17th Sunday of Ordinary Time / Trinity 8.
John 6,1-21
Most radio or TV stations in June 2021 put forward the message that “the vaccine will save us and life can return to normal after Covid 19”. Certainly we can only hope that people will not suffer from such a terrible infection and that our hospitals will not be overwhelmed unable to assist other critical needs. But being saved has overtones that we should use sparingly. This is a message that salvation and well being takes place only in material and physical terms, because this is the age God has no relevance. For some, this all seems a very shallow and unfulfilling goal and there must be more to human fulfilment than travel, sunbathing, socialising at the pub and whatever else take your fancy. These things have their place but as Jesus said “do not labour for the food that perishes but for the food that endures eternally”. [John 6,27] Christians call Jesus Christ “Our Saviour” because he offers a treasure beyond the temporal struggles of personal satisfaction. This is the deeper teaching behind the feeding of the multitude, drawn out by St. John in an episode many feel they have heard many times and know only too well.

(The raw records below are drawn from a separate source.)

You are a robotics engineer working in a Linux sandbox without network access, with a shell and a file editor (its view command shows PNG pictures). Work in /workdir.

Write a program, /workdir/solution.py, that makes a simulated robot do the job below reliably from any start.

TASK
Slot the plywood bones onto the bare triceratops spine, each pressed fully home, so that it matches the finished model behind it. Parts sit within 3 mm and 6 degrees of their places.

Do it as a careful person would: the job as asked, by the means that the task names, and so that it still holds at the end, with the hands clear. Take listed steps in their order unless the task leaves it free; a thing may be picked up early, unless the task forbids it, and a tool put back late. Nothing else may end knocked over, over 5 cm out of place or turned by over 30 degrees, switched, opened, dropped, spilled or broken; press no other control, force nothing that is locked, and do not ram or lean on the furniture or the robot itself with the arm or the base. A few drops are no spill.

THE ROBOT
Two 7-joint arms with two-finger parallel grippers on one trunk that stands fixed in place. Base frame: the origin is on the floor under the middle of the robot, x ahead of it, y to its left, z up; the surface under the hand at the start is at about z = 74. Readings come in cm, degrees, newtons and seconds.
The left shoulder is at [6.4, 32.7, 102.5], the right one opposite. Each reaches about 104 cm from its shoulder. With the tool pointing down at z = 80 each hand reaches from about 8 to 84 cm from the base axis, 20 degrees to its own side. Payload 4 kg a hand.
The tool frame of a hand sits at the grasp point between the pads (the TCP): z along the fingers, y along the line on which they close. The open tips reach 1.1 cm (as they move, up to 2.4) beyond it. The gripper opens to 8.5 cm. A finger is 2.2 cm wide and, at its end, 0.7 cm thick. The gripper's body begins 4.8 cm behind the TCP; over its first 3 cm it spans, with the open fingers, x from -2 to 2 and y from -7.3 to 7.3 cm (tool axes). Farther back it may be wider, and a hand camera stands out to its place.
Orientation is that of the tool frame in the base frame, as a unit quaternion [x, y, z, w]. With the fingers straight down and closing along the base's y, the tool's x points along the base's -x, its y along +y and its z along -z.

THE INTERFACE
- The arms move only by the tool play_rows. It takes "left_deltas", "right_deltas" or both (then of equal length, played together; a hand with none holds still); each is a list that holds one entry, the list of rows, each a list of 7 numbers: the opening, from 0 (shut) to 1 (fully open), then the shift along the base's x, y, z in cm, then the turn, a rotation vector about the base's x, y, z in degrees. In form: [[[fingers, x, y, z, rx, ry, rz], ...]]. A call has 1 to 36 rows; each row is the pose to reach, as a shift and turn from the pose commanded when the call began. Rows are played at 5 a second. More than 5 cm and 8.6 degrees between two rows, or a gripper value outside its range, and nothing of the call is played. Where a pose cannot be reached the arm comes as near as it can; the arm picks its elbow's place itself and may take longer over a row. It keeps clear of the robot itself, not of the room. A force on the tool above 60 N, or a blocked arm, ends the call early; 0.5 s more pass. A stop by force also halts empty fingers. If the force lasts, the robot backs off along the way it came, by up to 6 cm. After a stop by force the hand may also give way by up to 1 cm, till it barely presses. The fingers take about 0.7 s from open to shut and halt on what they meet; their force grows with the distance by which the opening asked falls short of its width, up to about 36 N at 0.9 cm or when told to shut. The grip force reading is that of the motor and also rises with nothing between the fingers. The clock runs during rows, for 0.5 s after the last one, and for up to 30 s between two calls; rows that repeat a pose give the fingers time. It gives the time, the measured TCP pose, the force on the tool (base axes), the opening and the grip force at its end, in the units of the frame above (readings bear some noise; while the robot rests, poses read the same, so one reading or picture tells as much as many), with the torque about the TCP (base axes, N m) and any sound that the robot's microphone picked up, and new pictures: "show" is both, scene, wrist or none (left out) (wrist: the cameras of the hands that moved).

Meeting people whose potential never materialises or who have settled for the lowest level of happiness and fulfilment and whose expectation of life declines as they increasingly become locked into themselves is a very sad experience. If only they could know that Christians call Jesus “Saviour” because he said of himself “I am the way, the truth and the life”. [John 14,6] Indeed he said so many things that direct us to this deeper life to be had by feeding the human soul as well as the mind and body.
The message at the heart of the feeding of the five thousand was so important in mind of the early church that it is recorded in all four Gospels, because it contains important truths about the relationship between Christ and the figures and festivals of the Old Testament. Although it is an event teaching at many different levels, in St. John’s gospel it is even more than a miraculous satisfying of a crowd, it is a “Sign” for all who are seeking nourishment of more than hunger of the body but are aware also of a starvation of the soul. This deeper feeding is drawn out by St. John in the remaining part of Chapter 6 in a discourse that follows the feeding of the crowds. Jesus describes himself to his disciples as the bread of life that nourishes and does not fail us because it comes directly from God, “a treasure from heaven” not gained through our own human effort. It is a direct relationship with the divine itself.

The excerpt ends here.